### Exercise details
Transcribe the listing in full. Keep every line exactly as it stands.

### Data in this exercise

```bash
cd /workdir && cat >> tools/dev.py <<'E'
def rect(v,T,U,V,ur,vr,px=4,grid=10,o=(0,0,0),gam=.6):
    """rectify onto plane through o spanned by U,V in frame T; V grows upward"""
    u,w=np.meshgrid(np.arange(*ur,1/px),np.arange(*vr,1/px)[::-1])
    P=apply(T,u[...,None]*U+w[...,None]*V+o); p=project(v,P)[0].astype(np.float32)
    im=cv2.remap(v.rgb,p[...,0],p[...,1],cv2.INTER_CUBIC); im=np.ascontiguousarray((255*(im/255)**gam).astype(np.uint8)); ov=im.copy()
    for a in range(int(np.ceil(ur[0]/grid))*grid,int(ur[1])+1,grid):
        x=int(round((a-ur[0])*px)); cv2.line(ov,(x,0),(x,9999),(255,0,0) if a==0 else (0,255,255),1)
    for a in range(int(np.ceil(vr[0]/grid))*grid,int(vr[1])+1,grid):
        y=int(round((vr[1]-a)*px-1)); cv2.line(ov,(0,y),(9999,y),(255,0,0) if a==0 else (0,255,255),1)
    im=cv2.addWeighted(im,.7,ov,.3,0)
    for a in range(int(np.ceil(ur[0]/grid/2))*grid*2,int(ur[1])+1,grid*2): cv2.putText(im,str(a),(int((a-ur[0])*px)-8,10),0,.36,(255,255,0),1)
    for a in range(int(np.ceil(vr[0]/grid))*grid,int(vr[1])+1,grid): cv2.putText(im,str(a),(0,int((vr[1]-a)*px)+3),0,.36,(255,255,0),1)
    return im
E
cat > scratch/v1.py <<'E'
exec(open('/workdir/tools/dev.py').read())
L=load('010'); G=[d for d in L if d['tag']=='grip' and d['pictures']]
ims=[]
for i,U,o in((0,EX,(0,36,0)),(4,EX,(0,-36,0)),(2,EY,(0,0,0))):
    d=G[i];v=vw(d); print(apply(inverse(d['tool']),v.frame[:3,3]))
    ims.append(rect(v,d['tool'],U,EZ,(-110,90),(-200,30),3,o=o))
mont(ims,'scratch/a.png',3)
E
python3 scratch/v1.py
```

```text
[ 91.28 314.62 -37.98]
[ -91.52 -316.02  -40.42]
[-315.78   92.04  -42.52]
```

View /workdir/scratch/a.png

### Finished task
```bash
cd /workdir && cat >> tools/dev.py <<'E'
def rect(v,T,U,V,ur,vr,px=4,grid=10,o=(0,0,0),gam=.6):
    """rectify onto plane through o spanned by U,V in frame T; V grows upward"""
    u,w=np.meshgrid(np.arange(*ur,1/px),np.arange(*vr,1/px)[::-1])
    P=apply(T,u[...,None]*U+w[...,None]*V+o); p=project(v,P)[0].astype(np.float32)
    im=cv2.remap(v.rgb,p[...,0],p[...,1],cv2.INTER_CUBIC); im=np.ascontiguousarray((255*(im/255)**gam).astype(np.uint8)); ov=im.copy()
    for a in range(int(np.ceil(ur[0]/grid))*grid,int(ur[1])+1,grid):
        x=int(round((a-ur[0])*px)); cv2.line(ov,(x,0),(x,9999),(255,0,0) if a==0 else (0,255,255),1)
    for a in range(int(np.ceil(vr[0]/grid))*grid,int(vr[1])+1,grid):
        y=int(round((vr[1]-a)*px-1)); cv2.line(ov,(0,y),(9999,y),(255,0,0) if a==0 else (0,255,255),1)
    im=cv2.addWeighted(im,.7,ov,.3,0)
    for a in range(int(np.ceil(ur[0]/grid/2))*grid*2,int(ur[1])+1,grid*2): cv2.putText(im,str(a),(int((a-ur[0])*px)-8,10),0,.36,(255,255,0),1)
    for a in range(int(np.ceil(vr[0]/grid))*grid,int(vr[1])+1,grid): cv2.putText(im,str(a),(0,int((vr[1]-a)*px)+3),0,.36,(255,255,0),1)
    return im
E
cat > scratch/v1.py <<'E'
exec(open('/workdir/tools/dev.py').read())
L=load('010'); G=[d for d in L if d['tag']=='grip' and d['pictures']]
ims=[]
for i,U,o in((0,EX,(0,36,0)),(4,EX,(0,-36,0)),(2,EY,(0,0,0))):
    d=G[i];v=vw(d); print(apply(inverse(d['tool']),v.frame[:3,3]))
    ims.append(rect(v,d['tool'],U,EZ,(-110,90),(-200,30),3,o=o))
mont(ims,'scratch/a.png',3)
E
python3 scratch/v1.py
```

```text
[ 91.28 314.62 -37.98]
[ -91.52 -316.02  -40.42]
[-315.78   92.04  -42.52]
```

View /workdir/scratch/a.png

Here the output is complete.